The date change was to fit in an audition gig on Saturday for the Pilton Stage, a subsidiary of Glastonbury Festival, of which we wish them the very best of luck. In fact, I did wish them such while they were tuning, whereupon frontman Elijah Easton acknowledged precautions to preserve his voice for tomorrow’s big day, and I looked doubtful at him replying, “yeah, right, that’s not going to happen, is it?!” This contest today is one tough cookie, crossing fingers and toes may not be enough, but come what may, as I believe I said in my slobbering speech, this hometown loves and supports these lads, ergo, they wouldn’t halfheartedly perform to them least anyone. 

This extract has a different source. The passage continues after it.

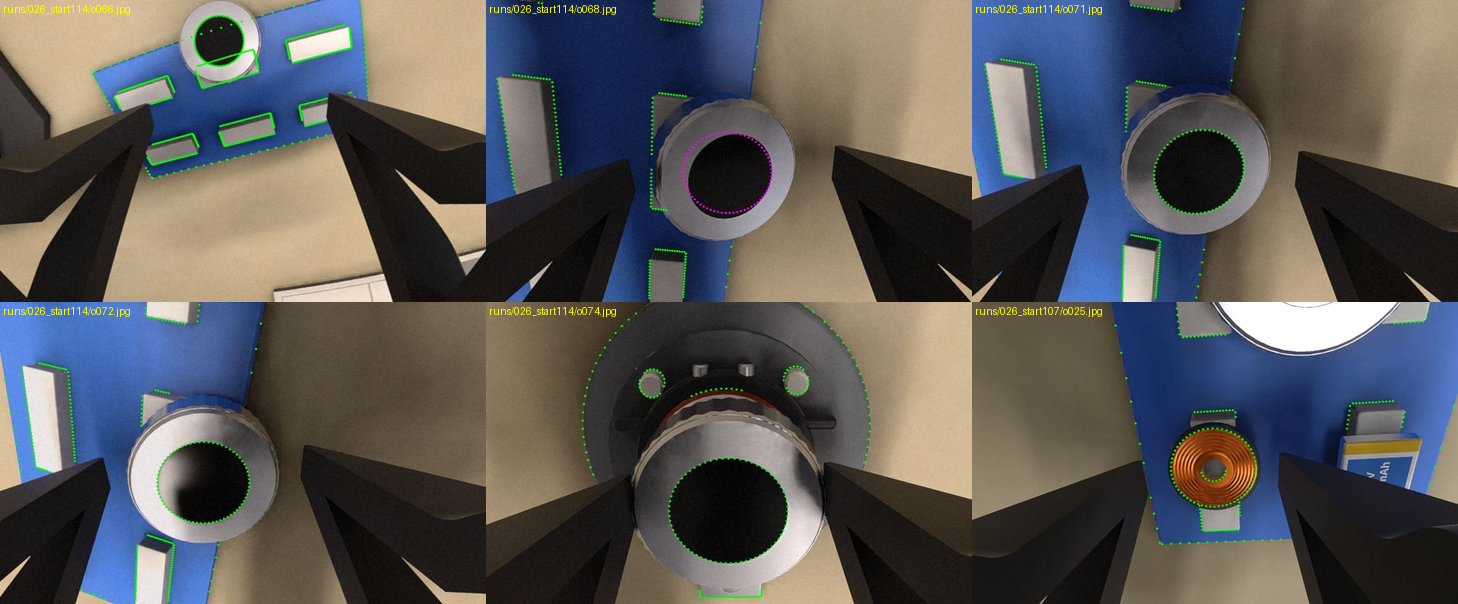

Because, and here’s the deal breaker; with over a year on a pedestal, this youthful quartet of indie-punk-pop still revels in the spotlight and this jubilant enthusiasm reflects onto an audience and reverberates throughout. It makes for a positive atmosphere, a benchmark for a memorable gig. And that is exactly what happened last night at the Three Crowns, a pub usually encouraging acts to perform covers but needn’t for this gig, as the passion these boys deliver has their fans here singing back their originals to them as if they were classic covers. Especially when the Greggs steak bake falls apart. 

It was a glorious occasion, the tremendous night I never doubted. Nothing Rhymes With Orange open a two-hour set, time was on their hands to play through every single they’ve produced to date, maybe try some new ones, and covers made the remainder. Blink 182, Kings of Leon, and particularly Arctic Monkeys got the Orange makeover, and there were some especially interesting smooth ambient breaks teetering on prog-rock. Yet it is rare even with a two hour set, for these boys to lower the bpm; it’s uptempo yet paced, but nonchalant rather than all out fury, therefore of universal appeal.

A telltale sign of said passion for their labour came at the finale, when the band didn’t want it to end anymore than the fans screaming for more. It was lead guitarist Fin Anderson-Farquhar who looked at me as I tried to fanboy my way to the microphone, that they had run out of songs to play. Therefore it was up the band to, tongue-in-cheek, knock up the archetypal Oasis cover.  

I don’t know what I needed to say so desperately, but I felt I needed to say something about wishing them the best of luck for today’s audition, to rouse the crowd and let them hear how the local fans support them, because they thoroughly deserve it in my book. Then, probably due to fatigue at an exhausting show of epic proportions, they idiotically left me alone on the microphone!! It was there where I thought I’d convey my compassion to local blues heroes the Hoax over thirty years ago, because I believe that was a Devizes phenomenon then, and we are witnessing the next right now.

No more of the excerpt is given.